Between most pairs of species, hybrids are very rare in nature. The only exceptions are H. himera and H. erato, which hybridize wherever their ranges abut in contact zones. In this pair of species, there is no inviability or sterility among the hybrids, backcrosses, or F2 (McMillan et al. 1997). The species remain distinct because of mate choice (which is about 5% "leaky"), and strong ecological selection against hybrids.

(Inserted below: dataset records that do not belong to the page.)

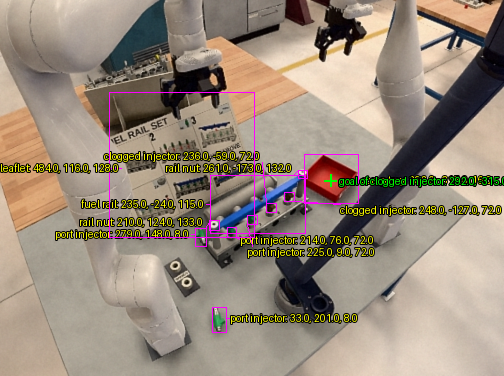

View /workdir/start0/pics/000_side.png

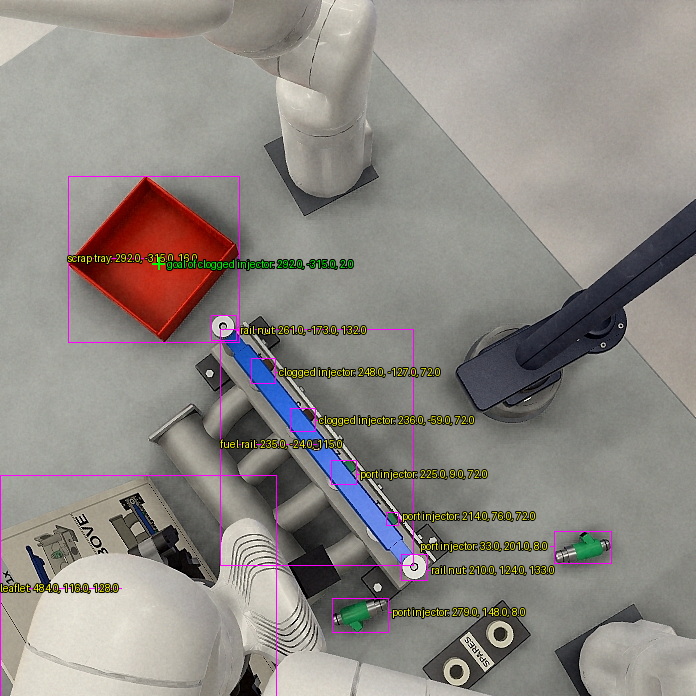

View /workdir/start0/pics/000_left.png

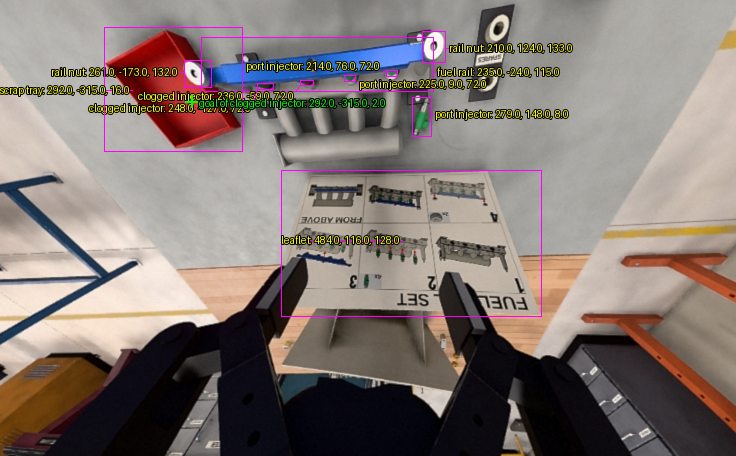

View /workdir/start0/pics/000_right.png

In another good example, Heliconius melpomene and H. cydno hybridize regularly (though at low frequency, maybe 1/1000 individuals are hybrids) throughout their joint range, and their distributions overlap extensively throughout W. Ecuador, Andean Colombia and Venezuela, and Central America. Here female hybrids have been found in the laboratory to be sterile (Naisbit et. al. 2002, 2003), but wild hybrids are often backcross phenotypes, showing that males backcross in the wild as well as in captivity. Once hybrids have been produced in a local population, backcross phenotypes may survive at high frequency for several generations. In a collection of 103 H. cydno and H. melpomene made by Jesús Mavárez in the botanic garden of San Cristobal, Táchira, Venezuela, seven were putative backcross hybrids, even though such hybrids are rare elsewhere. These two species are extremely closely related genetically, and the rarity of hybrids is due to very strong mate discrimination (Jiggins et al. 2001). Some mtDNA studies put H. cydno within the genealogy of H. melpomene; i.e. H. cydno is little more than a clade of Heliconius melpomene that has speciated,suggesting H. melpomene a paraphyletic remnant (Brower 1996).

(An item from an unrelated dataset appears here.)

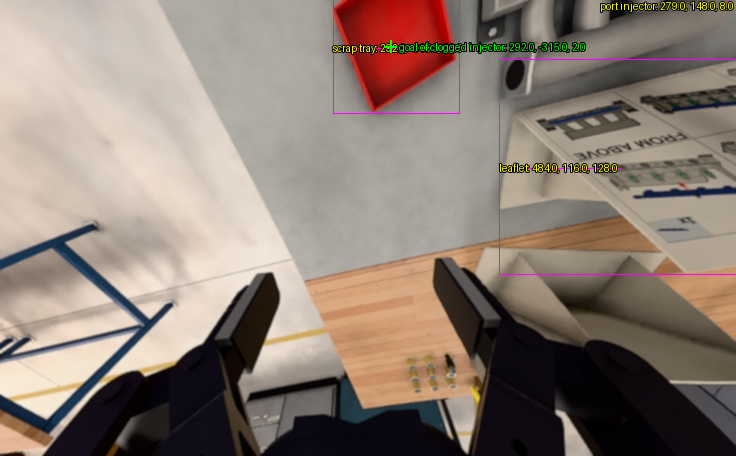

An important conclusion that can be drawn from this kind of data is that speciation doesn't suddenly lead to a complete absence of gene flow. There may be several millions of years after speciation during which genes may be exchanged between newly-evolved, recognizably and ecologically distinct species. Given that new species are able to maintain genetic differences in spite of hybridization, interspecific gene flow between animal species could be quite common, and may even contribute to heritability and genetic variation within animal species, as has been shown for the Darwin's finches by Grant & Grant (1992). There is very clear evidence in the specimens we illustrate that wild hybrids between H. melpomene and H. cydno, and between H. erato and H. himera, backcross regularly. We are currently undertaking studies to investigate whether significant gene flow occurs in some parts of the genome between Heliconius melpomene and H. cydno, while leaving other parts of the genome, affecting ecological and colour pattern differences, intact.

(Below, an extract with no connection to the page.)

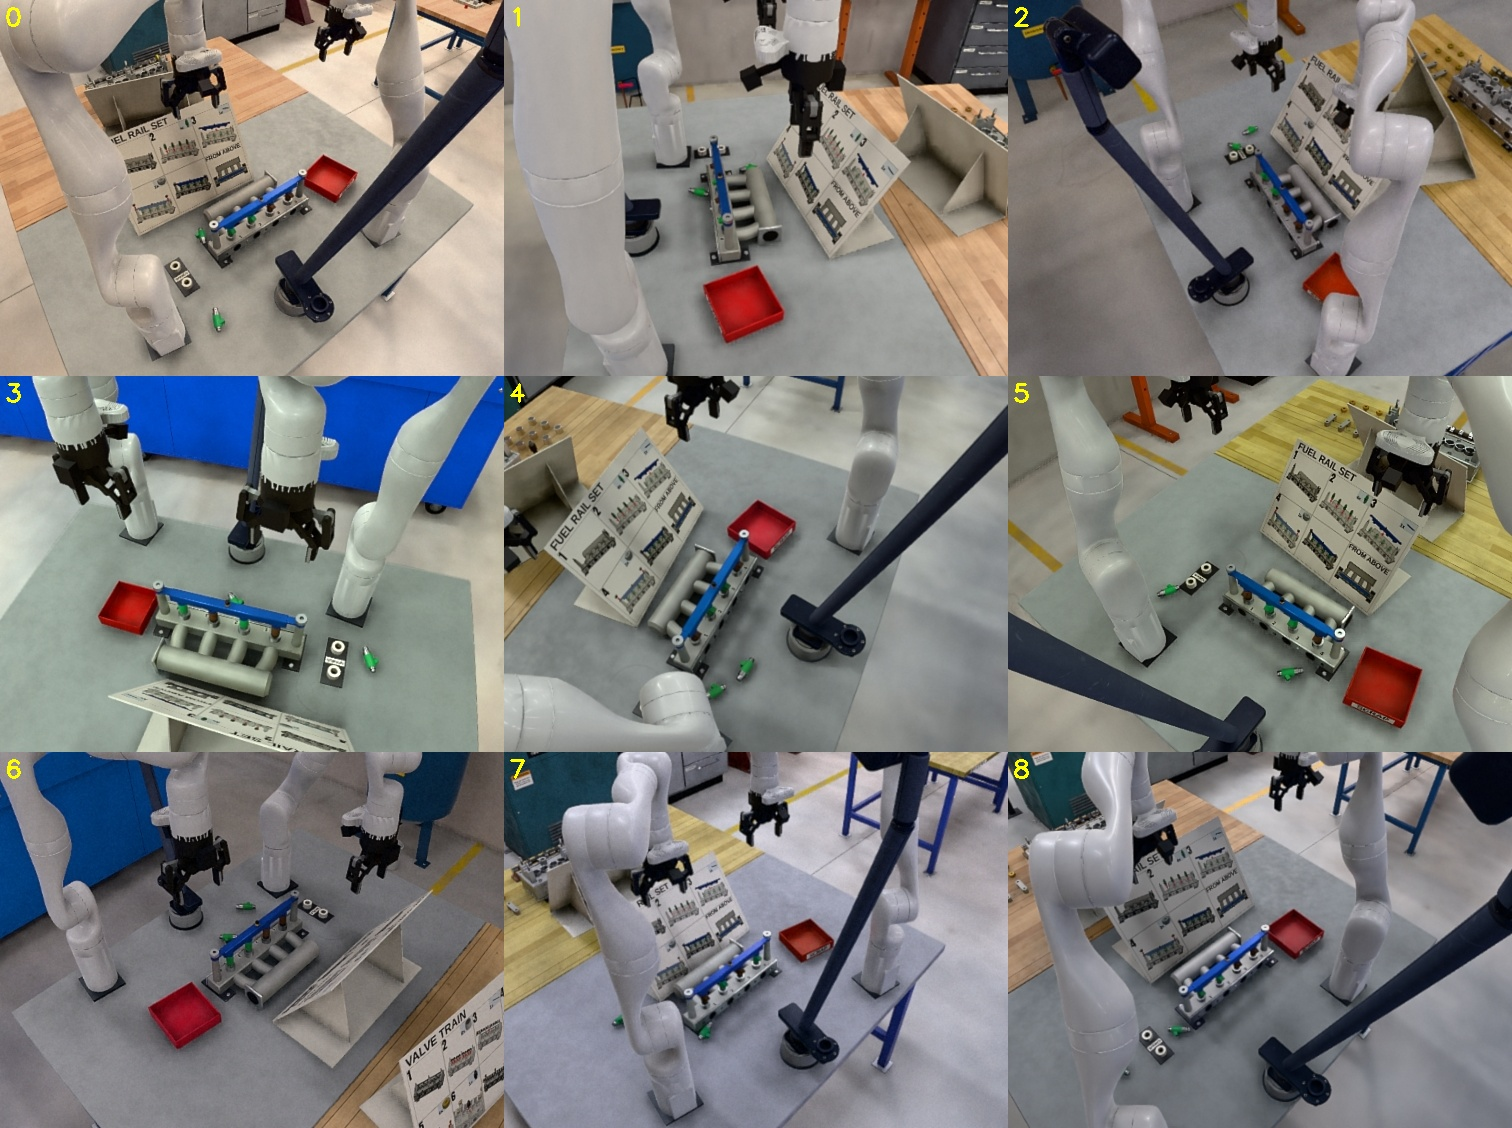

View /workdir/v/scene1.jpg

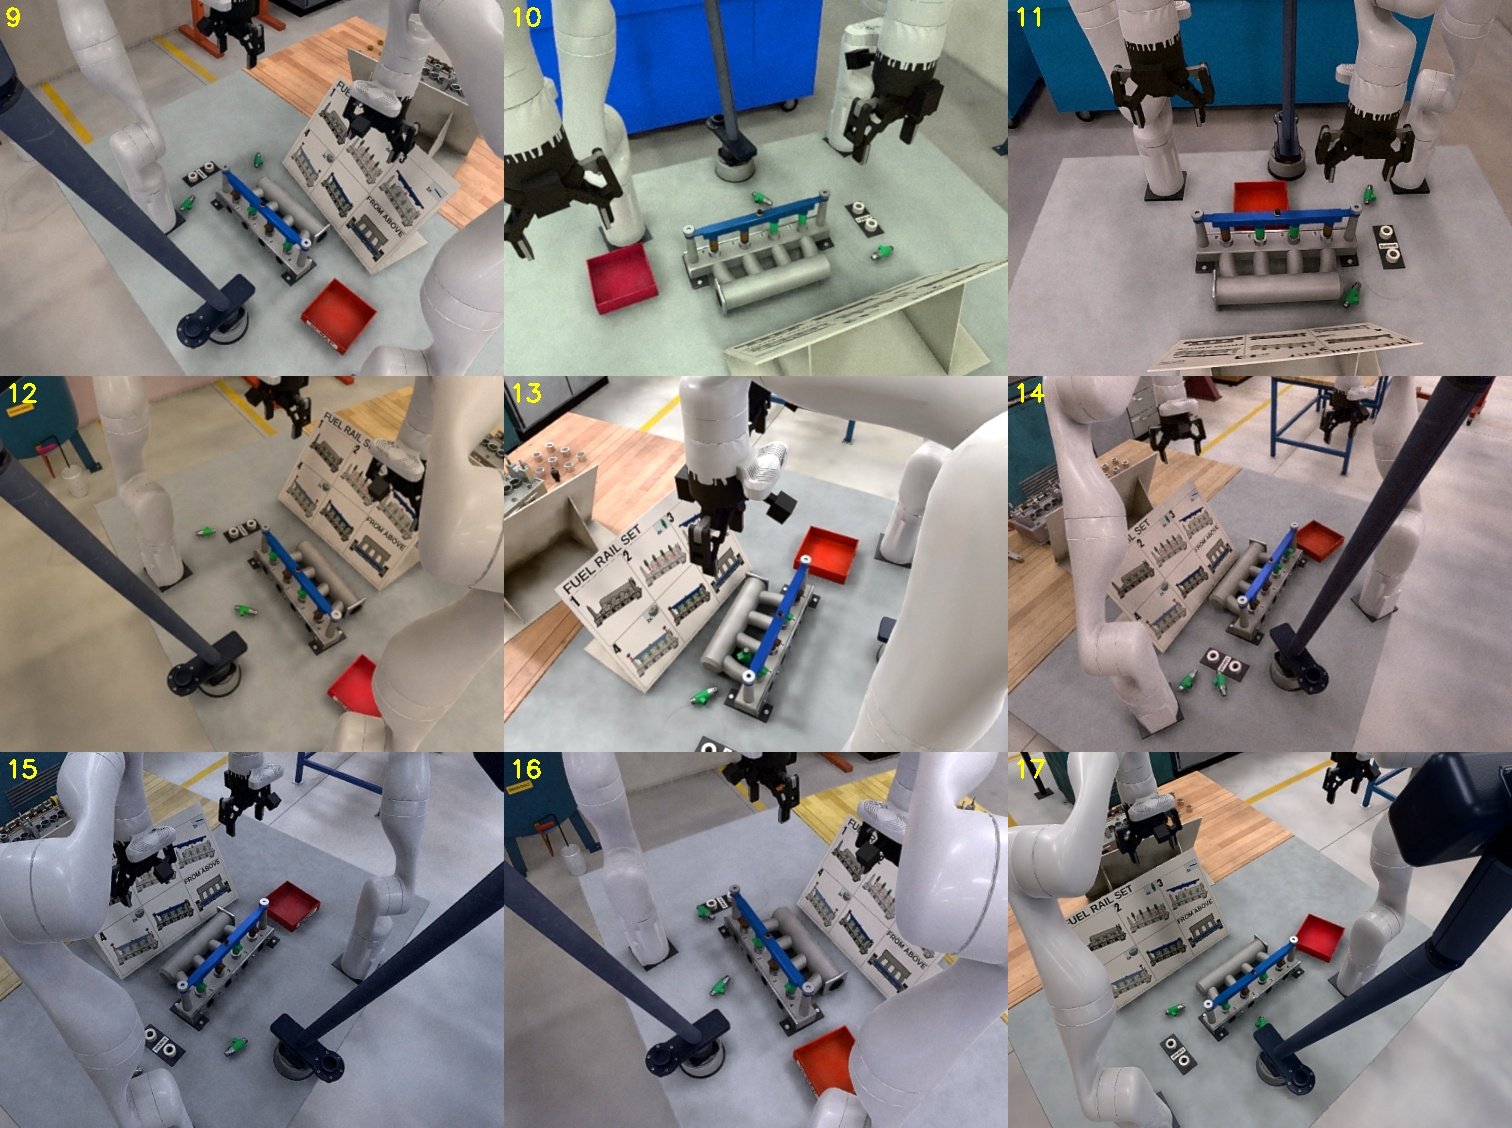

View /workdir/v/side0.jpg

Another conclusion is that reinforcement (adaptive evolution of mate choice) may be more likely than previously realized. Reinforcement is often seen as unlikely because the evolution of mating isolation has to race against the breakdown of the genetic differences due to hybridization - the latter will usually win. But, given that newly emerged species can stably maintain their genetic differences in the face of gene flow, further mate choice should be able to evolve adaptively to prevent the production of genetically inferior hybrids.